L’avenir c’est la fibre, avec ou sans l’Etat

« C’est un plan qui va réaffecter un impôt démesurément croissant. Aujourd’hui les planètes sont alignées car l’ensemble des acteurs publics et privés y trouvent un intérêt » poursuit Philippe Le Grand. Avec la réussite de ce programme dédié aux infrastructures, les deux associations font également le pari de l’émergence par la suite d’entreprises innovantes qui répondront à d’autres questions sous-jacentes. « Derrière tout cela, il y a un enjeu industriel et une filière qui s’exporte, il y a un savoir-faire français à exporter » ajoute-t-il. « Le Plan France Très Haut Débit a permis à notre pays et aux territoires de faire un grand pas en avant dans la modernisation de notre pays ; maintenant, il faut garantir que ce progrès puisse être accessible à tous, bénéficier à chacun des Français, sur l’ensemble du territoire, de manière durable. La fermeture du réseau historique en cuivre prouve que nous sommes à la croisée des chemins. La transformation de notre pays reste inégale et trop d’actions publiques et privées en matière de numérique se font en ordre dispersé, voire avec des logiques contradictoires. Il est urgent de refonder le système actuel - y compris s’agissant de la fiscalité des télécoms - et définir une feuille de route ambitieuse partagée entre tous les acteurs pour cette décennie » souligne Patrick Chaize.
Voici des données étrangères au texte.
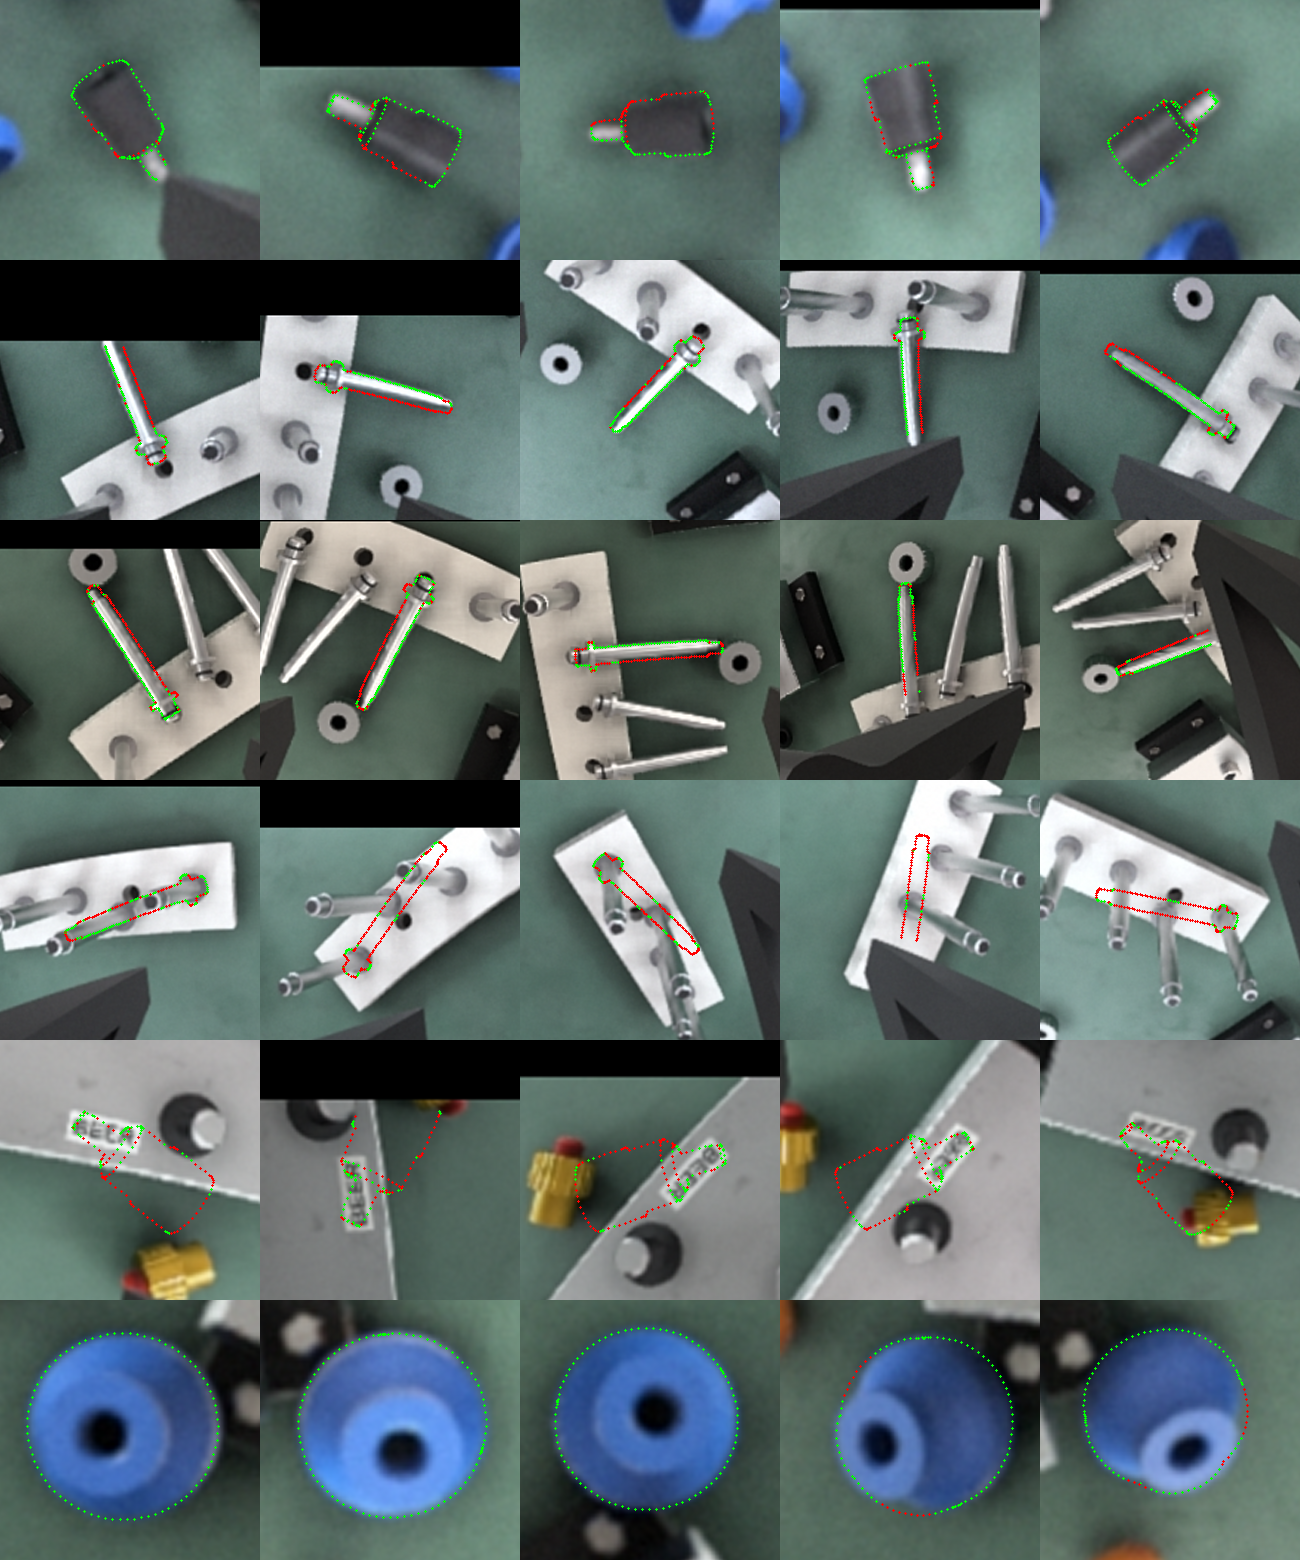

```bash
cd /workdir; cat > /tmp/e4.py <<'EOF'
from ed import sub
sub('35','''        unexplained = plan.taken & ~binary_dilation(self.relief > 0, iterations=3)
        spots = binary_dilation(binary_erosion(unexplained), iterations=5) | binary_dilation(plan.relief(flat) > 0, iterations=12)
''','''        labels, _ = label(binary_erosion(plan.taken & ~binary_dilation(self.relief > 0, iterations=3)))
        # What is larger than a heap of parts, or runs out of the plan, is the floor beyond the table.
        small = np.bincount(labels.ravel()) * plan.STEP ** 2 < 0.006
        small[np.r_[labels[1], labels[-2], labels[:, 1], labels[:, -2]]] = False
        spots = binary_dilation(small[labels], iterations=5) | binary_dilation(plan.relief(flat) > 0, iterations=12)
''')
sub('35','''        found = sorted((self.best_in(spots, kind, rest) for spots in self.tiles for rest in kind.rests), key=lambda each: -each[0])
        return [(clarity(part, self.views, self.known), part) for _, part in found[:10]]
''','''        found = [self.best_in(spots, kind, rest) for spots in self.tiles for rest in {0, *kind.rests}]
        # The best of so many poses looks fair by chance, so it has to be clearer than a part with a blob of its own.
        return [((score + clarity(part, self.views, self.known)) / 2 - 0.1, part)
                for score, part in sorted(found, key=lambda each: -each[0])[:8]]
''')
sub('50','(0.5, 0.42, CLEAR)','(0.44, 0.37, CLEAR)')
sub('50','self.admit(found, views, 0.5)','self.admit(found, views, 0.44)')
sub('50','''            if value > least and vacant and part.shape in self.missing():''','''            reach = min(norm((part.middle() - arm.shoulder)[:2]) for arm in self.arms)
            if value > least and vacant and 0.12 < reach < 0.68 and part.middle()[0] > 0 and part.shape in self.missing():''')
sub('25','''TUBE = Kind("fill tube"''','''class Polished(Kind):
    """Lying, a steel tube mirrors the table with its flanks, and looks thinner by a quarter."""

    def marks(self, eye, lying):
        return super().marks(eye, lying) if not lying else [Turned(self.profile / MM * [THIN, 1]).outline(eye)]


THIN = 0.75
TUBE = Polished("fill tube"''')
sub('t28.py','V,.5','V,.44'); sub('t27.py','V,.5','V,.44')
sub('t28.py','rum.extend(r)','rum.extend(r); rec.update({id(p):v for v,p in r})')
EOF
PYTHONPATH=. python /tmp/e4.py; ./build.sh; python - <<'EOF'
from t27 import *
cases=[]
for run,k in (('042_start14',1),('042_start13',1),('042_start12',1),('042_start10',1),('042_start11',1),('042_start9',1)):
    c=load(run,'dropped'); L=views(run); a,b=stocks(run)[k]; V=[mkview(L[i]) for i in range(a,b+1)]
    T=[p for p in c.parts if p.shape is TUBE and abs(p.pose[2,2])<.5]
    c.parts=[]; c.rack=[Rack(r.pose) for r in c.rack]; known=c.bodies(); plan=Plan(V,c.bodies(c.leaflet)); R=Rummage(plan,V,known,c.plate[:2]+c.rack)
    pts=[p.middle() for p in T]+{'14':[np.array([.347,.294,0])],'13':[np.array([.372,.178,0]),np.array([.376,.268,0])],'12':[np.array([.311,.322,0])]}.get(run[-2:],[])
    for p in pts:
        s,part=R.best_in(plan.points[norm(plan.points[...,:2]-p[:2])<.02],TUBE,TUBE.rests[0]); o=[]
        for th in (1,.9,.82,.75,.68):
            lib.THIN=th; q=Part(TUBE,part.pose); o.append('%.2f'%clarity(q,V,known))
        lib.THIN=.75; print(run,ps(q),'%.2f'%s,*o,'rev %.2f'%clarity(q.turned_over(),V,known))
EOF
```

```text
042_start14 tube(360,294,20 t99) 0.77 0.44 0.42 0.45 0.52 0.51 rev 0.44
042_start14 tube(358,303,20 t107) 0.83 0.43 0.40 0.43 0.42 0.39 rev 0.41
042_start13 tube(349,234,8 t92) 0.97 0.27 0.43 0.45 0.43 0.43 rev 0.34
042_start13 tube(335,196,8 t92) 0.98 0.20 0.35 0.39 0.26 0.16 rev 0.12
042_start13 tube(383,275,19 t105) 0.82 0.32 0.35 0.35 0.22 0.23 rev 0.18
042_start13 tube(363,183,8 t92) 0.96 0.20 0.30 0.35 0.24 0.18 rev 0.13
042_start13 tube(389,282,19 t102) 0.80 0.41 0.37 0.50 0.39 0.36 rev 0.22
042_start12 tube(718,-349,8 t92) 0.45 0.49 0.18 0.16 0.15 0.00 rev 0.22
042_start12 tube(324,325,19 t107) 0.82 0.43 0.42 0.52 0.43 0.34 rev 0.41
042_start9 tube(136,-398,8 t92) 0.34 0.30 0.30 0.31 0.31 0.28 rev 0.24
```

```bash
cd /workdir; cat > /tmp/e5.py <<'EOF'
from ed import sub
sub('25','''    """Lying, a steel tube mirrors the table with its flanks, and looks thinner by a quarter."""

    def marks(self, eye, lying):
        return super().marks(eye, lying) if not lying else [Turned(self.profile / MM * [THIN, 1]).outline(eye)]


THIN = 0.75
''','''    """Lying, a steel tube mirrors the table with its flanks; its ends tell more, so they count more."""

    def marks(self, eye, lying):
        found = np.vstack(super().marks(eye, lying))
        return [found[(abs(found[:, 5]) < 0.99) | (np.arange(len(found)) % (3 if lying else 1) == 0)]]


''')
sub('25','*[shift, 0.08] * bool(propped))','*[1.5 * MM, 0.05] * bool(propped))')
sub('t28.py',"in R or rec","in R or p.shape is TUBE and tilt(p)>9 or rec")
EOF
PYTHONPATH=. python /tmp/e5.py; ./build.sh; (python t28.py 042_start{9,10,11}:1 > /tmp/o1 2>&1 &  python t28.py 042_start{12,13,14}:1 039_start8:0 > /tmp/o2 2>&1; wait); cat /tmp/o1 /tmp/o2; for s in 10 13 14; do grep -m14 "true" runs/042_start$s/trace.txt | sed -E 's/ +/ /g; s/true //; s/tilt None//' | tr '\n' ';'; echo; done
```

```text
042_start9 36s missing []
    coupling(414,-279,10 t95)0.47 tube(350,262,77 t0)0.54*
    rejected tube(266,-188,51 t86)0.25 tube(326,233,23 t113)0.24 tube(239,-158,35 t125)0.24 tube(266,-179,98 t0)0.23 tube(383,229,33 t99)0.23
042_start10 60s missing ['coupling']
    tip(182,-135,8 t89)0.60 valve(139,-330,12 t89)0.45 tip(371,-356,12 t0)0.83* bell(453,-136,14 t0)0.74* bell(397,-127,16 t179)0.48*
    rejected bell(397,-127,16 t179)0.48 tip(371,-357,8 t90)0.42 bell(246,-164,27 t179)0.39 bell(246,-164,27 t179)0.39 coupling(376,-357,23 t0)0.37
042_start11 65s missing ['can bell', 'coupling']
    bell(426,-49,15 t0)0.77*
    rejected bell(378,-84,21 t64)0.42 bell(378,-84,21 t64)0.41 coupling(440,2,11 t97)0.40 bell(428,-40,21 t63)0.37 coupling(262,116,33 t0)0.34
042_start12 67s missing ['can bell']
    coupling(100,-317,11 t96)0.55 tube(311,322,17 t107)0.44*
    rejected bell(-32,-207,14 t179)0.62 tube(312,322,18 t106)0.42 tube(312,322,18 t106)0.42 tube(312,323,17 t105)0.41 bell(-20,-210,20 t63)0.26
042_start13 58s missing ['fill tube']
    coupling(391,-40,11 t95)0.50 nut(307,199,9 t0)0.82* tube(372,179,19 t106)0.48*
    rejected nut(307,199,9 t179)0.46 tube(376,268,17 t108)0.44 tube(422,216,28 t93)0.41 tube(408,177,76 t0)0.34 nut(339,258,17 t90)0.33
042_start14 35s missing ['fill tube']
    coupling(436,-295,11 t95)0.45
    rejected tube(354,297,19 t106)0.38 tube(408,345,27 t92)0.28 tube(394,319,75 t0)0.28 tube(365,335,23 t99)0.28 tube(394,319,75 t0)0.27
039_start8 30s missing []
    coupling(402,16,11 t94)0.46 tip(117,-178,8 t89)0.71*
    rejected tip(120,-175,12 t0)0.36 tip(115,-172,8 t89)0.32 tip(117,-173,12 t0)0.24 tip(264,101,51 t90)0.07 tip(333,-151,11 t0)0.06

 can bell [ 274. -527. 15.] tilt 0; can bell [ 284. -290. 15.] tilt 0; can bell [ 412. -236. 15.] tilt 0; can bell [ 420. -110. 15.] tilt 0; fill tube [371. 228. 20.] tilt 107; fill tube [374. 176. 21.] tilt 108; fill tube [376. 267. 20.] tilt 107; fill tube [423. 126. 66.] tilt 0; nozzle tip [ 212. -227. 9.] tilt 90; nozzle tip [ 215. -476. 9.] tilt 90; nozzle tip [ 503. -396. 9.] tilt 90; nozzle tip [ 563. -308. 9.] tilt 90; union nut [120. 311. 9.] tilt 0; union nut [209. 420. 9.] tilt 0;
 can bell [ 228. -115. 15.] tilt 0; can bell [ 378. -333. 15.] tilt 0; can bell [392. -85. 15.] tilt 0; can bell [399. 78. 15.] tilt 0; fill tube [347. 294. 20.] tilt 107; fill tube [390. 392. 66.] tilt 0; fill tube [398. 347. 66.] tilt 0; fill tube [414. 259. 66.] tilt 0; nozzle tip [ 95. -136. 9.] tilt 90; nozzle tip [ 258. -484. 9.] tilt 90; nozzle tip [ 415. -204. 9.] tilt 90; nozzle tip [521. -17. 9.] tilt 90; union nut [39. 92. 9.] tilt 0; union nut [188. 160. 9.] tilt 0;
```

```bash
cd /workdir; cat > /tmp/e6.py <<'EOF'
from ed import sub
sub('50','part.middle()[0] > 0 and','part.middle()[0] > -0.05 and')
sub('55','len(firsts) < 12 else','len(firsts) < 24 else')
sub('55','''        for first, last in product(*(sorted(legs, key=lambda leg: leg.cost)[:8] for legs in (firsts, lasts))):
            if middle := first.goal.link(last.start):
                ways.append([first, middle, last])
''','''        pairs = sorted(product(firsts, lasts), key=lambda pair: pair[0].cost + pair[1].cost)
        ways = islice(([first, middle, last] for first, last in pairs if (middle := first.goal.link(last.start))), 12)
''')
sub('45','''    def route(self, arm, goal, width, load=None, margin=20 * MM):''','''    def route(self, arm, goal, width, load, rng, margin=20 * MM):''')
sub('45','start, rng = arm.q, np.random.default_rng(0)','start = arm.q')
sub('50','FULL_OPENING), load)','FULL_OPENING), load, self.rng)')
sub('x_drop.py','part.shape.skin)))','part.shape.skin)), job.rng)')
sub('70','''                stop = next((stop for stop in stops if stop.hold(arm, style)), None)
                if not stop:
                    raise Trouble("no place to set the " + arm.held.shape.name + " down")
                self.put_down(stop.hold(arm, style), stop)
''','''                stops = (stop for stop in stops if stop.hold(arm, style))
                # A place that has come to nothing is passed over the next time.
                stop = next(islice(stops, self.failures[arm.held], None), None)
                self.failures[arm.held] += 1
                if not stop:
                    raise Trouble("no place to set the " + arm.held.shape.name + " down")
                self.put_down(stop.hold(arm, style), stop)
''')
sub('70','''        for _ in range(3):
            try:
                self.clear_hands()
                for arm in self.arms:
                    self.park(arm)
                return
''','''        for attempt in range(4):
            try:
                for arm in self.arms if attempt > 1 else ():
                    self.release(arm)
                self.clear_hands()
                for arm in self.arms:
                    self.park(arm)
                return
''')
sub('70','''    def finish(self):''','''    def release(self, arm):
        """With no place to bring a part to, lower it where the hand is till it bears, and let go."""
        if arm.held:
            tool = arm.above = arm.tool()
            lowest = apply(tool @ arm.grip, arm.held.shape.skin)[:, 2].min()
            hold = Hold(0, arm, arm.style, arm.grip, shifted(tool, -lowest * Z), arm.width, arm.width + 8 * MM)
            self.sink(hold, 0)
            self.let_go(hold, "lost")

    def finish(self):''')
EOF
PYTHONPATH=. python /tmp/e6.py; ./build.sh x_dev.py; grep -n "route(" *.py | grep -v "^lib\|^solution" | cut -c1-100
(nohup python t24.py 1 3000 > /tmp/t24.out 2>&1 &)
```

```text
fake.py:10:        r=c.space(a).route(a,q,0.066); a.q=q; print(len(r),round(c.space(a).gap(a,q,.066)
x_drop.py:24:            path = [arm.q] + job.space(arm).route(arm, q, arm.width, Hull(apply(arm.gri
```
Toutefois, il faudra trouver un levier législatif pour concrétiser ce plan. Pour Patrick Chaize, il ne s’agit pas d’un résultat qu’il présente ici mais bien d'une feuille de route pour des années à venir, et ne s’interdit rien dans les négociations et la liste des problématiques qui seront exposées. « C’est une incitation, une position assez ferme avec la volonté d’engager l’Etat dans cette direction ». Reste donc un obstacle potentiel à la poursuite du projet : « Est-ce que le ministre veut le porter ou pas ? ». Si la réponse est oui, il y aura alors une collaboration pour porter un projet de loi, indique Philippe Le Grand. Si la réponse est non, « on en prendra l’initiative avec une proposition de loi qui émanera du sénateur Chaize ». « On vous le dit, ce deal, c’est un good deal » lance le président de l’Avicca.